Variable-Speed Generators
When a variable-speed generator provides the opportunity to control generator
air-gap
torque
,
it becomes very important to include the mass, stiffness, and damping characteristics
of the generator in the power train model. Except for minor inertial effects, such a drive
train subsystem presents a zero torsional impedance to the wind turbine rotor. The lowest
mode of rotor vibration in such a system will act as though the turbine rotor was totally
uncoupled from the power train. However, the mass of the generator rotor becomes free
to “ring” in torsion, with the wind turbine rotor acting as a clamped end in the mode shape.

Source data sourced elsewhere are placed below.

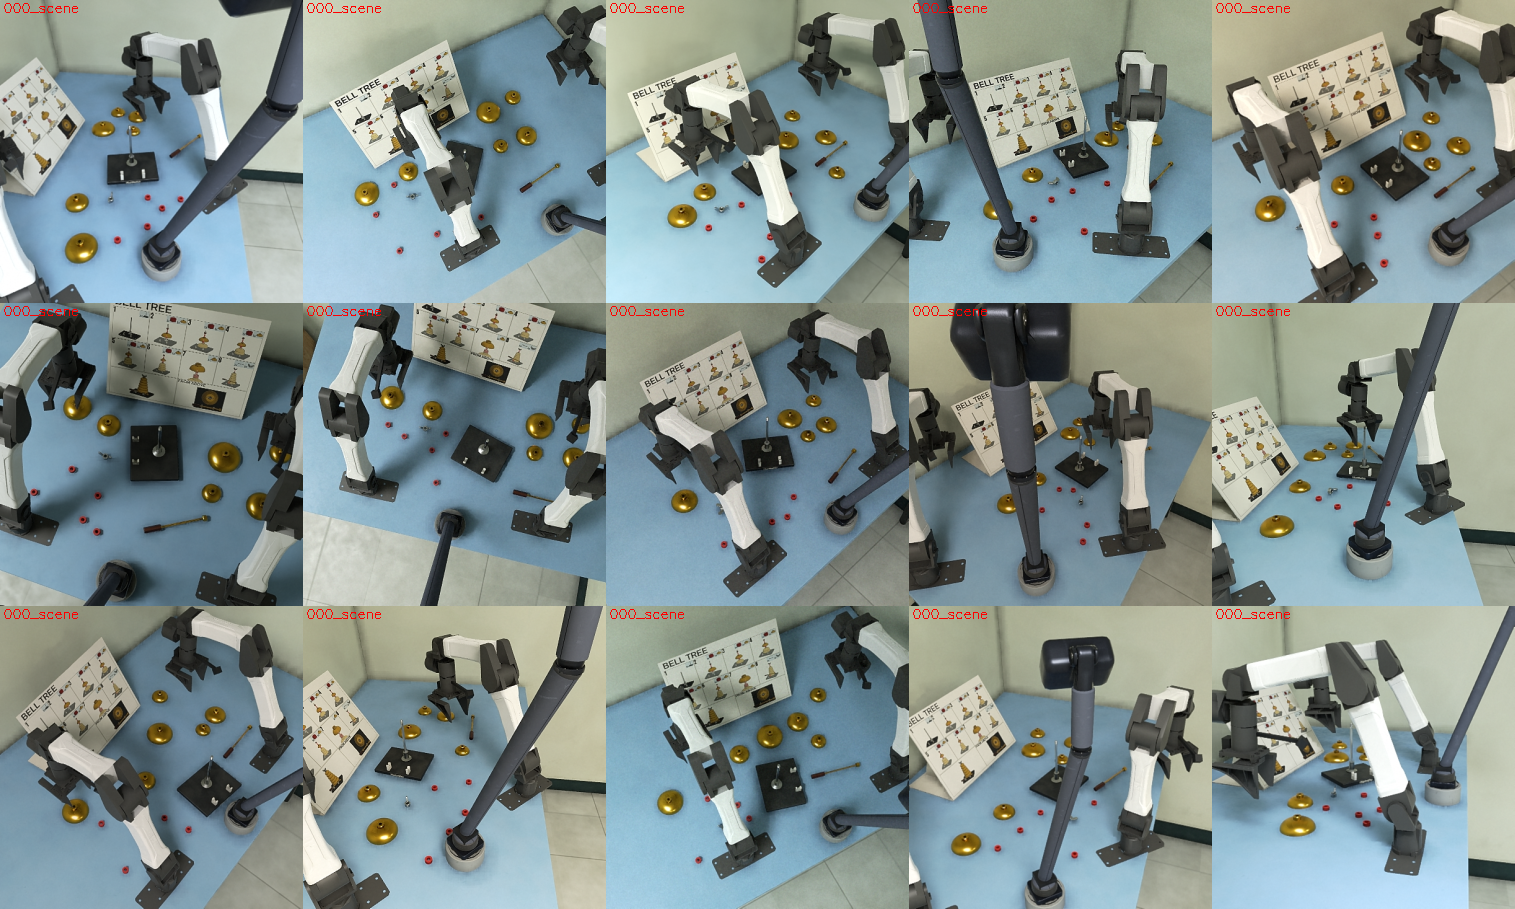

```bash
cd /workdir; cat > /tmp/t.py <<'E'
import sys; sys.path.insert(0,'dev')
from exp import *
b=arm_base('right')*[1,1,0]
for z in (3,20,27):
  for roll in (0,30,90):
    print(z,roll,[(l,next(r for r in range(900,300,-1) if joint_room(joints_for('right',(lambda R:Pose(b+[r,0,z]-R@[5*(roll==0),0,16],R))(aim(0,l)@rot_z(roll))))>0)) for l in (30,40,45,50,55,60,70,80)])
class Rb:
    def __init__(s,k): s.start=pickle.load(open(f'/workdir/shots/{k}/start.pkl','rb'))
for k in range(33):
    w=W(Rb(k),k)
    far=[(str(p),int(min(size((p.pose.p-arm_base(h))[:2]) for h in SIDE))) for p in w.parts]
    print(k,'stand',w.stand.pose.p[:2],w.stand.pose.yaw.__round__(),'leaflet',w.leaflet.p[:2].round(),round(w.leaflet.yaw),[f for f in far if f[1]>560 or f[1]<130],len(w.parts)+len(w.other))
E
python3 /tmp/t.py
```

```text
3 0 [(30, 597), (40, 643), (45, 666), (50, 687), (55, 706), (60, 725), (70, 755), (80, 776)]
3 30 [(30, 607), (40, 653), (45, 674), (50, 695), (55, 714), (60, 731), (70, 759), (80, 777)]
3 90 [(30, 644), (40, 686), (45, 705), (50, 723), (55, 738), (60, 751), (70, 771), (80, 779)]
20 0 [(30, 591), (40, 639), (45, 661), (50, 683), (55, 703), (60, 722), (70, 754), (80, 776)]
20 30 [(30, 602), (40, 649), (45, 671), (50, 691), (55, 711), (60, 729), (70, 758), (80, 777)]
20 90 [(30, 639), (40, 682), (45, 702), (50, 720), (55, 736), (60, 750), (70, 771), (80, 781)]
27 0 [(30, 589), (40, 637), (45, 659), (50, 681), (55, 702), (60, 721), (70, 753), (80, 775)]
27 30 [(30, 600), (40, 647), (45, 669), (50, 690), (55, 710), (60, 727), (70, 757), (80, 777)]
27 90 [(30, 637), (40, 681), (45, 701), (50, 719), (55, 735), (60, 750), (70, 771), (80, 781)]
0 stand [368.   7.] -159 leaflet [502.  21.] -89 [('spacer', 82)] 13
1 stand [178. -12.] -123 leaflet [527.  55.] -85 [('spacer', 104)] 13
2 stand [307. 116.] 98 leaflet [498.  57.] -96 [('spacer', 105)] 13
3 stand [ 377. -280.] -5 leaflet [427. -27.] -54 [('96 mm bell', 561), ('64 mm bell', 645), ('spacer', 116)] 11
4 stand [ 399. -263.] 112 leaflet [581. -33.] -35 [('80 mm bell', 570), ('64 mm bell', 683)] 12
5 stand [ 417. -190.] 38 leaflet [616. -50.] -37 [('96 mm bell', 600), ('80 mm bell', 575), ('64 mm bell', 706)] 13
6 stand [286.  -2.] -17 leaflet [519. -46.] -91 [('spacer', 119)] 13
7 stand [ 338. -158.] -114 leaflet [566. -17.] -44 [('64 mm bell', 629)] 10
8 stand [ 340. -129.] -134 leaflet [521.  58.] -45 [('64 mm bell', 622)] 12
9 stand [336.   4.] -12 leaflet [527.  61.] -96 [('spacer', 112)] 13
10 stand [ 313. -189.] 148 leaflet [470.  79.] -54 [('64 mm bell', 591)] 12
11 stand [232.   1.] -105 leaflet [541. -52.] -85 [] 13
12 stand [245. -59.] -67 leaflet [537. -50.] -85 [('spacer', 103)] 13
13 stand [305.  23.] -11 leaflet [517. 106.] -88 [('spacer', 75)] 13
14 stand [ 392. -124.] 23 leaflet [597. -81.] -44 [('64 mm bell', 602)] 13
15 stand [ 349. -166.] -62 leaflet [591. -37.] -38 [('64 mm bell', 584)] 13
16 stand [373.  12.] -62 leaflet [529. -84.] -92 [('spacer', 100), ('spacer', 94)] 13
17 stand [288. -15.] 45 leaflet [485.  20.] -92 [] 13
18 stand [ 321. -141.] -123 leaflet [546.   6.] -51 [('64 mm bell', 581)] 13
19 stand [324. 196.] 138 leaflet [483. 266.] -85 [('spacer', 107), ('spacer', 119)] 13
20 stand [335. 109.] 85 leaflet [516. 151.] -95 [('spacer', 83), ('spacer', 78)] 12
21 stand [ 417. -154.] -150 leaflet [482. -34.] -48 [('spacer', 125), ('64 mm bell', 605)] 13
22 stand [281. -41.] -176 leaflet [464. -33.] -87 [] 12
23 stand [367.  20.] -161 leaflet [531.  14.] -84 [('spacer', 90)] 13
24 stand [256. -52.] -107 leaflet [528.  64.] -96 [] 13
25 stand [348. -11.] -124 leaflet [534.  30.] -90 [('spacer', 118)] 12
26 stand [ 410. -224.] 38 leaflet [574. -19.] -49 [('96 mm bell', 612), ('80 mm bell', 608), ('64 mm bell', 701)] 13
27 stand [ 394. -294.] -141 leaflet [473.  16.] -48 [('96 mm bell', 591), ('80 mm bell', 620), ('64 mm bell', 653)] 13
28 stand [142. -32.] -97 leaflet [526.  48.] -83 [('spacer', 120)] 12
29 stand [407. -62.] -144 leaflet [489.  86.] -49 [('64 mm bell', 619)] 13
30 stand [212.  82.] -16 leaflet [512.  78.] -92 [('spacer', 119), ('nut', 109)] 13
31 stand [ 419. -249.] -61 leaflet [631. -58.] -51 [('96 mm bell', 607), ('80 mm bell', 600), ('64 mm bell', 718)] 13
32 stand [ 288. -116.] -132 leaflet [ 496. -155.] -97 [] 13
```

Generator air-gap torque damping can and should be included in the model, since this
damping can be readily and usefully supplied by the actual generator.
Support Structures
The response dynamics of the coupled tower, yaw drive, nacelle, and drive shaft
support structures must be included in the system simulation model. In a VAWT,
simulation of the dynamic behavior of the support cables is critical. In a HAWT, it will
be generally necessary to construct detailed
finite element models
(FEMs) of all of the
structural elements between the rotor shaft and the ground, and to give close attention to
nacelle mass distribution.
Aeroelastic Instability
Rotor Aeroelastic Instability
Aeroelastic instability can occur whenever any modal response creates an accompanying
periodic aerodynamic force that feeds a buildup of that mode. The induced periodic
aerodynamic force, which acts as a
negative damping mechanism
,
is created by some form
of feedback from the modal motion to the angle of attack of the airfoil. This instability can
occur with airfoils unstalled (as with
classical flutter
)
or as a result of stall (as with
stall
flutter
)
.
Because the prime mechanism of aeroelastic instability is a cyclic disturbance of blade
angles of attack, it is beneficial to retain high torsional stiffness in the blade and all the
elements of the pitch control system. It is also beneficial to provide the favorable blade
details of
chordwise mass balance
and
shear center location
that will reduce or eliminate
torsion deflections from periodic twist loads. In typical HAWTs, however, the robust blade
design needed to carry cyclic gravity loadings results in such a high torsional stiffness that
the blade need not have full chordwise balance to preclude flutter. The same is true for
bending modes within a rotor blade that might also be made unstable by pitch disturbances.
Deflection of control surfaces is a different matter. With either full- or partial-span
pitch control (
i.e.
,
control through an outboard movable portion of the blade) any loss or
inadequacy of control stiffness can enable flutter. Therefore, attention to chordwise balance
can be valuable protection against flutter in the event control stiffness deteriorates.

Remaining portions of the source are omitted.